Traders ruled Aug. 12 that Thomson’s deferral of a $72.5 million repayment on its 6.05 percent privately placed notes was a so-called restructuring credit event.

Investors bought or sold more than 11,000 individual swaps contracts worth a net $2 billion on Thomson debt as of Aug. 14, according to data compiled by Depository Trust & Clearing Corp. The trades have a gross notional exposure of $46 billion.

A further $2.5 billion of default protection with a gross exposure of $18 billion was traded through contracts on indexes.

Index Trades

Stockholm-based TriOptima eliminated 2,515 trades on portions of credit swaps indexes referencing Thomson on Aug. 14, according to the statement. The company operates a so-called portfolio compression platform that reduces the notional size of the credit derivatives market by canceling redundant trades.

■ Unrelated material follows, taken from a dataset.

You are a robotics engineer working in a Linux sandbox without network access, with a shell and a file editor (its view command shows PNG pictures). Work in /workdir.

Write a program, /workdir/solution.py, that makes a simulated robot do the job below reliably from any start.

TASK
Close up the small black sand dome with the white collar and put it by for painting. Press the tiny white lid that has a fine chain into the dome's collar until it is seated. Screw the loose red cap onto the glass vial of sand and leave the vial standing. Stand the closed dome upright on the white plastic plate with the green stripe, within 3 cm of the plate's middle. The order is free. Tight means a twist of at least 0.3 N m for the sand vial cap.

The process is a response to regulators’ efforts to clean up the privately negotiated derivatives market.

“The idea is to compress as much as possible and simplify positions as much as possible ahead of the auction so the decision-making process is easier,” said Matthew Leeming, head of European credit derivatives strategy at Barclays Capital in London. “It’s easier to determine the best course of action if you have a less complex position to manage.”

Credit-default swaps, contracts conceived to protect bondholders against default, pay the buyer face value in exchange for the underlying securities or the cash equivalent should a company fail to adhere to its debt agreements.

Contracts tied to Thomson were quoted at 26.2 percent upfront and five percent a year, according to CMA DataVision. That means it costs 2.62 million euros in advance and 500,000 euros a year to protect 10 million euros of the company’s debt from default for five years.